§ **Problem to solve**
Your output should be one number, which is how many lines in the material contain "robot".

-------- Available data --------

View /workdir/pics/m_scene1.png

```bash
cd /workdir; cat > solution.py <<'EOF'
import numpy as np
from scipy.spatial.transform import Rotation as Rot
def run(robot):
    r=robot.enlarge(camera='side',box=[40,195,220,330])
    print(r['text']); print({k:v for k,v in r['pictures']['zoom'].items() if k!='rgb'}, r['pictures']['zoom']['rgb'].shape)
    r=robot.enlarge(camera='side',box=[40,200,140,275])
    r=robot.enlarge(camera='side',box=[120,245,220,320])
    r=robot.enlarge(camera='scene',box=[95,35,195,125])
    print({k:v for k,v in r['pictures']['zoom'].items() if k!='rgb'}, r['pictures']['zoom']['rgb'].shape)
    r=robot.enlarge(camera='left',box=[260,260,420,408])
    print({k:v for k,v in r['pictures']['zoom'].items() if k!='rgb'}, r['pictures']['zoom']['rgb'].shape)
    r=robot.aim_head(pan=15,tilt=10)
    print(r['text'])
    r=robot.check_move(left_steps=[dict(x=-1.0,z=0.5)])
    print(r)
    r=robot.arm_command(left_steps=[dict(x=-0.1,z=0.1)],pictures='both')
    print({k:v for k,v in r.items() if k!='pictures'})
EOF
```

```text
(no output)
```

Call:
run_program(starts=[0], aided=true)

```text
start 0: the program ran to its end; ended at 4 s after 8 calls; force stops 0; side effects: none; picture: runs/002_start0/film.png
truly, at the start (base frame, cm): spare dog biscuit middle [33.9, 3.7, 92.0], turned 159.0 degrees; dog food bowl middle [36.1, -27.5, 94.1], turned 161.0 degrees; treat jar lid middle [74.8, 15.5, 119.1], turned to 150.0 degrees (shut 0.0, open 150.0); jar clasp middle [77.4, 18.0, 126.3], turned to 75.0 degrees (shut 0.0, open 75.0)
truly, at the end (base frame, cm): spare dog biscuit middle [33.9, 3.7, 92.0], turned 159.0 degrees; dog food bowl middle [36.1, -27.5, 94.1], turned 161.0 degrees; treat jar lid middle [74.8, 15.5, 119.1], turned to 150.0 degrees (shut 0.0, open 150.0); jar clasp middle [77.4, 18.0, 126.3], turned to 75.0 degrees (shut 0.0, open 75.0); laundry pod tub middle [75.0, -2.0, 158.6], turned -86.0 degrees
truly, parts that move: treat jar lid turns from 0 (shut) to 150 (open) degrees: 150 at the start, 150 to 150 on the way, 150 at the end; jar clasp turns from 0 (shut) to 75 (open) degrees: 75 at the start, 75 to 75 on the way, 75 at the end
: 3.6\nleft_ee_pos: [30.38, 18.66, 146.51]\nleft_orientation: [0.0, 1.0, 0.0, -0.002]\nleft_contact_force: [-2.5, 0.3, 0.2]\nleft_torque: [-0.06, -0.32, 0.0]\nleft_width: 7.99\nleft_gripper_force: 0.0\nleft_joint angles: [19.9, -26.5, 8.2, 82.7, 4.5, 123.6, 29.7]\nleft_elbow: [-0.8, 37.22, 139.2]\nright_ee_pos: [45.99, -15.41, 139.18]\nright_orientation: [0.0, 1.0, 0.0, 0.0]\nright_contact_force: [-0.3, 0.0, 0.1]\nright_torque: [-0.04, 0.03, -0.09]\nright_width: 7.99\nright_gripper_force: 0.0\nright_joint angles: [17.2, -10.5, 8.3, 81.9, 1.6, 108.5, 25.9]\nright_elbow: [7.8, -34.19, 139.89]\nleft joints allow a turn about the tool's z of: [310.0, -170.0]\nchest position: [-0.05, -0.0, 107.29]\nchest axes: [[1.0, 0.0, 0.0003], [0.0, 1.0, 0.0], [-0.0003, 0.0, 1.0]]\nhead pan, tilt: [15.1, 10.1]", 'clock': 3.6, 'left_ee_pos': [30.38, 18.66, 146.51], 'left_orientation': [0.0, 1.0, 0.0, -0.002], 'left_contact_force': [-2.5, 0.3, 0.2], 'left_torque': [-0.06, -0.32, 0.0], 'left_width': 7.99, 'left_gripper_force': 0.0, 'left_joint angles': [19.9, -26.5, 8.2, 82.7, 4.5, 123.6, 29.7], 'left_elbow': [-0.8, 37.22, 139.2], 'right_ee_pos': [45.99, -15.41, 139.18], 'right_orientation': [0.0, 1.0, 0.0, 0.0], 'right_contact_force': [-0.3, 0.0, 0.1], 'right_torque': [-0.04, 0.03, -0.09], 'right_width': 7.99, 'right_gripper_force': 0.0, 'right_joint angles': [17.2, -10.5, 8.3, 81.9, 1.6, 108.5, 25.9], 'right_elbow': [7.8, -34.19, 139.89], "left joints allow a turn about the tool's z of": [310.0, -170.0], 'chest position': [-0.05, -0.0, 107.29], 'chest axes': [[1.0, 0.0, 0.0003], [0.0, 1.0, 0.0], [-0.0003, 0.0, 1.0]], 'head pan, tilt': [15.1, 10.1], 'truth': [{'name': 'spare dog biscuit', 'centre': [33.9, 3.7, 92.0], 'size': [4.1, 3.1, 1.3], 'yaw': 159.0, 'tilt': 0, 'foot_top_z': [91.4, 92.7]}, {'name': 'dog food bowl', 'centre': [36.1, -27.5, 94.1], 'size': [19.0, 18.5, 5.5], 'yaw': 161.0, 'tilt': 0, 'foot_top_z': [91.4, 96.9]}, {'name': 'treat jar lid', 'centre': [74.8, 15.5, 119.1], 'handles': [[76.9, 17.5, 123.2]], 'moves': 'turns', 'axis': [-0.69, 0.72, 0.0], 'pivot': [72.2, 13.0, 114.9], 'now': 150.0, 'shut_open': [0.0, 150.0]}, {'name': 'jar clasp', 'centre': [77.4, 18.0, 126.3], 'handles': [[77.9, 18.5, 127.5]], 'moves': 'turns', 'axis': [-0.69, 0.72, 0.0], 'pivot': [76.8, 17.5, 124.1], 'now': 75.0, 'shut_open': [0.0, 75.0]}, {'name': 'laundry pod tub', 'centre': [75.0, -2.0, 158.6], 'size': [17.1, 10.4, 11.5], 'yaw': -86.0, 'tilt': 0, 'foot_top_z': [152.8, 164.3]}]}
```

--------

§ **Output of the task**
9